Christ on a crutch, he thought wildly, I’m full of self-pity today, and was even more thoroughly disgusted with himself than he had been a moment ago.
Her father, who had emerged from the house, rushed to Marks’s other side and helped her with her burden. The old man kicked the door shut when they were inside.
Bourne came upon the woman almost without warning. She was half buried in crisp, dead leaves. Her face was turned away from him, eyes closed. Her long hair was streaked with blood, but from the way she lay, it was impossible to tell whether she was dead or alive. A neighbor out walking, it had been her bad luck to stumble upon Kazmi. Beneath the fall of leaves, he could make out bits and pieces of her red-and-black-checked flannel shirt, jeans, and hiking boots.
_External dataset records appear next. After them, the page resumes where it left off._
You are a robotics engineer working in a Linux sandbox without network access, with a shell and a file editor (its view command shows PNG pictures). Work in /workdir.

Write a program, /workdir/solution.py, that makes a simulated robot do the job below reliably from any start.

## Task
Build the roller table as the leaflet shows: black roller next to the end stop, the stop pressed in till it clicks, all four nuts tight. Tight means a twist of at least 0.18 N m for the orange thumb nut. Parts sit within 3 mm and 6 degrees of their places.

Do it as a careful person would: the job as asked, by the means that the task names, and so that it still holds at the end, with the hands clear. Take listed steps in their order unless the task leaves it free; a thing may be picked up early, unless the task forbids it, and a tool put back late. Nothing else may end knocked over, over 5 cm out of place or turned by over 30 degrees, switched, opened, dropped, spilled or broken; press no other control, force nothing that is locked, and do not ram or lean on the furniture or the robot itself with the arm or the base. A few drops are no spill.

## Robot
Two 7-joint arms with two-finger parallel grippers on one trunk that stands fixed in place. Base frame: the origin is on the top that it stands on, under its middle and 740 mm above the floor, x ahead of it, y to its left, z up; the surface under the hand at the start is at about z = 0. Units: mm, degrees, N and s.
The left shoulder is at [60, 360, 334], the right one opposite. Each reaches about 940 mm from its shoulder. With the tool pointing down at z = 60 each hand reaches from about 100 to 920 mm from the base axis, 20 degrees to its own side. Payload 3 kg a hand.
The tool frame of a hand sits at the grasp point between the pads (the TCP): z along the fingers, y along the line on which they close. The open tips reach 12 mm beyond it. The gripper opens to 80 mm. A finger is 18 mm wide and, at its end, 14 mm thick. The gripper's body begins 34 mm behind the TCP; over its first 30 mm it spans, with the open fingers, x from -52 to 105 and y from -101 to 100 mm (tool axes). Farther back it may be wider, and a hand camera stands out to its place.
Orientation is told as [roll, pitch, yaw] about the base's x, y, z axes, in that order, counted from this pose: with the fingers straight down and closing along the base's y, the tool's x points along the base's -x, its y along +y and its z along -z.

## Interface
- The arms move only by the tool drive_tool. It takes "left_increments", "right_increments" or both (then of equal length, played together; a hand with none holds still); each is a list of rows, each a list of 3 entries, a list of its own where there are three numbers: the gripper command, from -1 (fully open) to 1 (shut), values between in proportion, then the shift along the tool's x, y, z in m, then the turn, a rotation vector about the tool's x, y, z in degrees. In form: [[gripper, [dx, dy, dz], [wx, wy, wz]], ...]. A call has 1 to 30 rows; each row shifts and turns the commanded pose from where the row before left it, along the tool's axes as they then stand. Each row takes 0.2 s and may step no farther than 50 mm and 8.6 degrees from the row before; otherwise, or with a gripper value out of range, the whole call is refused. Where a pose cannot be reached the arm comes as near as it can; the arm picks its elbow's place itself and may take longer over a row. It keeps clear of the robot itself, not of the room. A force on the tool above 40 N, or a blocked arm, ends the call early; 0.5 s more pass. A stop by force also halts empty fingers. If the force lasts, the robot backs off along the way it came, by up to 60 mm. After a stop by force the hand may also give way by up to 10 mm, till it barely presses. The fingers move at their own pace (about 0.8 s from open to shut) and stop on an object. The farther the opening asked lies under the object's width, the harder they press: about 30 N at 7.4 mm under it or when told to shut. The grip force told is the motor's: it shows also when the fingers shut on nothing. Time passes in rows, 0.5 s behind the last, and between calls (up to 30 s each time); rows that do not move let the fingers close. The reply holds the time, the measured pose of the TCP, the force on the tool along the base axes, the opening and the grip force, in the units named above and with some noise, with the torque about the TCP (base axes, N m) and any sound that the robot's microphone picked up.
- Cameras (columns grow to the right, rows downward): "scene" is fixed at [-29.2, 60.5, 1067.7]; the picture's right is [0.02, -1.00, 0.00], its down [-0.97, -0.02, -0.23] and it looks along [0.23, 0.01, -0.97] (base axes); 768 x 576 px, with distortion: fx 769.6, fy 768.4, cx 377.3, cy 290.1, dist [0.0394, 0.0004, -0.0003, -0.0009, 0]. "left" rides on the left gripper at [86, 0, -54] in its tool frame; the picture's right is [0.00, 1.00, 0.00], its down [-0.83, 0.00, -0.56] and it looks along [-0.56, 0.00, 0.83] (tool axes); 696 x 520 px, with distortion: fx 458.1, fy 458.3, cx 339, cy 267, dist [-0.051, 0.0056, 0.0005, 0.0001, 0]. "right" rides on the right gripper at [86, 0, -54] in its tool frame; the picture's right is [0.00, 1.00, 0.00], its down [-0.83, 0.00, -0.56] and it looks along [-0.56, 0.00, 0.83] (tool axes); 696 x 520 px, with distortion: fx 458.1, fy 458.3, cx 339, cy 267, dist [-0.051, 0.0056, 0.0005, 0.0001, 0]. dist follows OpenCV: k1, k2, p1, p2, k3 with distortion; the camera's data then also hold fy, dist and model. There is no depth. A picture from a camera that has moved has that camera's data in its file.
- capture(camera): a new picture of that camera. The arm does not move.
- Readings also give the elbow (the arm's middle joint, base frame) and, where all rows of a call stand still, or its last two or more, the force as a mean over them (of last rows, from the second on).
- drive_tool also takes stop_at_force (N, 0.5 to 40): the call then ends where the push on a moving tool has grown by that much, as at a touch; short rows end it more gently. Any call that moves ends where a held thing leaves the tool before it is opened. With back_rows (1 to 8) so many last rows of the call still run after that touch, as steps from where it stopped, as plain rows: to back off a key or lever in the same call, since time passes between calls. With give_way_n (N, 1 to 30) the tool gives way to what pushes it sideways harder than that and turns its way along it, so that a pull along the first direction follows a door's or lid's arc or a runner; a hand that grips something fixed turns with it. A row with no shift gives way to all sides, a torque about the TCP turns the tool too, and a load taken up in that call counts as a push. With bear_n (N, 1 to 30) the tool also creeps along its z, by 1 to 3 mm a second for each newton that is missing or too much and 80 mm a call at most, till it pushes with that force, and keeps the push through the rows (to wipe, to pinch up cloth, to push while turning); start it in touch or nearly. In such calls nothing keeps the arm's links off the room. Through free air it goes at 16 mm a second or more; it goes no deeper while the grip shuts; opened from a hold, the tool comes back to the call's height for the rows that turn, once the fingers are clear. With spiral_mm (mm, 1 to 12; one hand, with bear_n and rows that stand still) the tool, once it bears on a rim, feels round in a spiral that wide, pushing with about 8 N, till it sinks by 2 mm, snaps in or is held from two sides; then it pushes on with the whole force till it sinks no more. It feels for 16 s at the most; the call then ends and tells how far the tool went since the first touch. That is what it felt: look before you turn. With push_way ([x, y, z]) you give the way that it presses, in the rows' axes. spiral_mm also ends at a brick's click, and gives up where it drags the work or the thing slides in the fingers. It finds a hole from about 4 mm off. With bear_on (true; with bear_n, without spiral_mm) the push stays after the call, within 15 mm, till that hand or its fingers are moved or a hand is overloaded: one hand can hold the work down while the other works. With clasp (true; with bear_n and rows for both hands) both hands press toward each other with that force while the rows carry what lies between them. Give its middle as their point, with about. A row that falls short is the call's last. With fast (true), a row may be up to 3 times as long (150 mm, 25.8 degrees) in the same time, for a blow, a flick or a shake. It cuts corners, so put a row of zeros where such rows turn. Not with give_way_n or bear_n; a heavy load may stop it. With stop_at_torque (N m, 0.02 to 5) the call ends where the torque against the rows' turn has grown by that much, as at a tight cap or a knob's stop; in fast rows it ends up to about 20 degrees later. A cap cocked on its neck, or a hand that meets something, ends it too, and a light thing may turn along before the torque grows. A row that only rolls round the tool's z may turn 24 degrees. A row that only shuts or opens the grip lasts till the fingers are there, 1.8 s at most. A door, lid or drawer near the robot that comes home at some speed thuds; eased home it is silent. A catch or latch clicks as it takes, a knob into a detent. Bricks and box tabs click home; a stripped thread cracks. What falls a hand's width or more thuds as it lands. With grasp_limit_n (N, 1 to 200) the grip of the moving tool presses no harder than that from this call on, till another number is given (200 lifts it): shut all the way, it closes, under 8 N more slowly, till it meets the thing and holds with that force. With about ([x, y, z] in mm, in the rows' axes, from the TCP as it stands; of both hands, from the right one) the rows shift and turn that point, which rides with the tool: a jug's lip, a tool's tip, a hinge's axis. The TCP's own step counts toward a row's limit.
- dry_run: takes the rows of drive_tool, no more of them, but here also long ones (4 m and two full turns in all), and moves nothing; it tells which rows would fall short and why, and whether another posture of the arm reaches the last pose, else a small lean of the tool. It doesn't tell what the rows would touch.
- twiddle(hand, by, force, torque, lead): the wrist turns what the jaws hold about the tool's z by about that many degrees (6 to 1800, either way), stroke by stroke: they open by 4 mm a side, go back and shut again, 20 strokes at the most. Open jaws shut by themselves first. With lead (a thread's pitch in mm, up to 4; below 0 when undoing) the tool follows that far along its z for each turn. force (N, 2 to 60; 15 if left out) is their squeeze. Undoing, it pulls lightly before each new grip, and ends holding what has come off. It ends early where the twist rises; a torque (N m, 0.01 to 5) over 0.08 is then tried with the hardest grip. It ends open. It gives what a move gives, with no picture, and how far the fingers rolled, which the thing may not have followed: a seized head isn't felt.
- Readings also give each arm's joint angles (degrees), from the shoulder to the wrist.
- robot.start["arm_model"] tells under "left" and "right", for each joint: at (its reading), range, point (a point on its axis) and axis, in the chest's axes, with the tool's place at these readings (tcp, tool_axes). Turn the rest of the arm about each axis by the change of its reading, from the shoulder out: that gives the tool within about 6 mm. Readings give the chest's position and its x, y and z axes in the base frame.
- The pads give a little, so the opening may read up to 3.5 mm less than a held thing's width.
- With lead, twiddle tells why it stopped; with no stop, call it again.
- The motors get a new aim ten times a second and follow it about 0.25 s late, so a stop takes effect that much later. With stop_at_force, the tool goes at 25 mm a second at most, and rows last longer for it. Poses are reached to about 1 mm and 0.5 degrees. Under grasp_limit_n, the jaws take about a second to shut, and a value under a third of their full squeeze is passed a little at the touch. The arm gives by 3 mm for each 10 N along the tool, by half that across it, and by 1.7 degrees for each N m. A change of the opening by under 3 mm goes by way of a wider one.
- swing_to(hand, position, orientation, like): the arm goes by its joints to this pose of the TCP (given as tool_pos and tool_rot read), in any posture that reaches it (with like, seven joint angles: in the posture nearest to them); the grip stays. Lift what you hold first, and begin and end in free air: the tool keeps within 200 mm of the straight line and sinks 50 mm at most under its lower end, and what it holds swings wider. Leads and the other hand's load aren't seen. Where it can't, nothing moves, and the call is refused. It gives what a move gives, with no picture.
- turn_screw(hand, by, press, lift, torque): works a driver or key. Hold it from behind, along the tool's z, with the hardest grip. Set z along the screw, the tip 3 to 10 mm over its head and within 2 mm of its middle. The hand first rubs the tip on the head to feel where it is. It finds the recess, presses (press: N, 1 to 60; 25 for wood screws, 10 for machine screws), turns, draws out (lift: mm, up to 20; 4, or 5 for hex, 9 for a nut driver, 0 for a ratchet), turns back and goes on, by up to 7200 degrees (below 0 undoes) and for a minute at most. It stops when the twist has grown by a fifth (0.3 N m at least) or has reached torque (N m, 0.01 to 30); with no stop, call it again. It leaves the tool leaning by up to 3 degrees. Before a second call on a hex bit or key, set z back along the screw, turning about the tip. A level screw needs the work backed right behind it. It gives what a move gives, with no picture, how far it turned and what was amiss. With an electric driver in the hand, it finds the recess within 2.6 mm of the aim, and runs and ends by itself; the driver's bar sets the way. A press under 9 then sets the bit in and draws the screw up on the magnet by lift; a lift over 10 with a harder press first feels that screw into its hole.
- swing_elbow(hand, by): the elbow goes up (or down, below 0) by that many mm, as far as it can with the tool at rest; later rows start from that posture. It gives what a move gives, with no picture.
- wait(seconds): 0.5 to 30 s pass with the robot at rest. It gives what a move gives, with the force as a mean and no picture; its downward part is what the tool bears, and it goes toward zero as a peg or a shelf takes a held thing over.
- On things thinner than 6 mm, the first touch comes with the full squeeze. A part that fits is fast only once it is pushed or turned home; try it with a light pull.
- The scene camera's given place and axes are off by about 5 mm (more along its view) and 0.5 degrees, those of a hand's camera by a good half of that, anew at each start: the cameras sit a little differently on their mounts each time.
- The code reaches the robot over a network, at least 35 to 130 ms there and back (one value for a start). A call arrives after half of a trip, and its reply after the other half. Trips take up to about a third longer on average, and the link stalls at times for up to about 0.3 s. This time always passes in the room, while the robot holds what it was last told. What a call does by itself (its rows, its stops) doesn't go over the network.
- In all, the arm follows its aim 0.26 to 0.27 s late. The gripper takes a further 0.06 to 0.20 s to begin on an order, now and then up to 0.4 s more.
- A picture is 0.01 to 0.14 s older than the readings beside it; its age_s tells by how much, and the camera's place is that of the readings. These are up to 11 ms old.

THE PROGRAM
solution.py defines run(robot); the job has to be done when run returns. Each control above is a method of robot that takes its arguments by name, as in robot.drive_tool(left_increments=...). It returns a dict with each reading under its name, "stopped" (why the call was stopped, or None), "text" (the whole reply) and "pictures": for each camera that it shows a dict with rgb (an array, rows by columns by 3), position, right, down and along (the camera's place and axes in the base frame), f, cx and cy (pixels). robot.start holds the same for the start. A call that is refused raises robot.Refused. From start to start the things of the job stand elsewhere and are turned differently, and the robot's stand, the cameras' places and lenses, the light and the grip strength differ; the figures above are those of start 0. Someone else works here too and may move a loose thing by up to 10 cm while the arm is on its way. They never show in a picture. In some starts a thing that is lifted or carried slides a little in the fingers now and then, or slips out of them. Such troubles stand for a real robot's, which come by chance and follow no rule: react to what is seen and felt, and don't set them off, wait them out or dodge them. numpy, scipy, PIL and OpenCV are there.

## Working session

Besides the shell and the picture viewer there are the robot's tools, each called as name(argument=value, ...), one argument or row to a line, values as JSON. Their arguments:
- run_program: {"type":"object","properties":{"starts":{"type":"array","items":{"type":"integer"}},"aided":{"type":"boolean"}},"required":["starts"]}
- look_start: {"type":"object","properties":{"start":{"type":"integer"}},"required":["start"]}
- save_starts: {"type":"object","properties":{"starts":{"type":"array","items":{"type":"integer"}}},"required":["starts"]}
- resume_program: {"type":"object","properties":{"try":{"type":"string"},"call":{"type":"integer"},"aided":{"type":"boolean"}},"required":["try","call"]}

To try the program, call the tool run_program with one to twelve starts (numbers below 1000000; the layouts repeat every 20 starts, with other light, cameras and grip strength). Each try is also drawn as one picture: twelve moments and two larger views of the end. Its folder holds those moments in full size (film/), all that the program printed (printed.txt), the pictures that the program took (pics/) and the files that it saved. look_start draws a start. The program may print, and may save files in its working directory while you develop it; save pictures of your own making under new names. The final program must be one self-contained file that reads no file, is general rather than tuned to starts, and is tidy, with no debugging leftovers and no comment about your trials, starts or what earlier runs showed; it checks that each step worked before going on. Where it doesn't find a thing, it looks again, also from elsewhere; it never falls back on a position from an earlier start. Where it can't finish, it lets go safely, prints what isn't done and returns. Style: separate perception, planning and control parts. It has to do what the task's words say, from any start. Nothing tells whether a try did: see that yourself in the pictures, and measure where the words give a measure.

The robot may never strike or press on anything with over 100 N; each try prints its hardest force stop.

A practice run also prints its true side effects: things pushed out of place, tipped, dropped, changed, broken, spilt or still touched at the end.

Leaves appeared to have been kicked over her with considerable haste.
He needed to return to Peter Marks and to the people in the house, but he couldn’t bypass the woman until he found out whether she was alive and, if so, how badly she was injured. Creeping closer, he put a hand out to find the pulse in her carotid artery.
Her eyes snapped open, her hand rose up, clutching a hunting knife by its handle. The point stabbed out toward his chest and, as he moved, sliced through his shirt and across the skin covering his breastbone. She sat up, coming after him. Leaves fell away from her like freshly turned earth from an animated corpse. Bourne grasped her wrist, redirecting the knife away from him, but she had a second knife in her other hand. Struggling with her, he saw it very late, and took the point on the bone of his shoulder.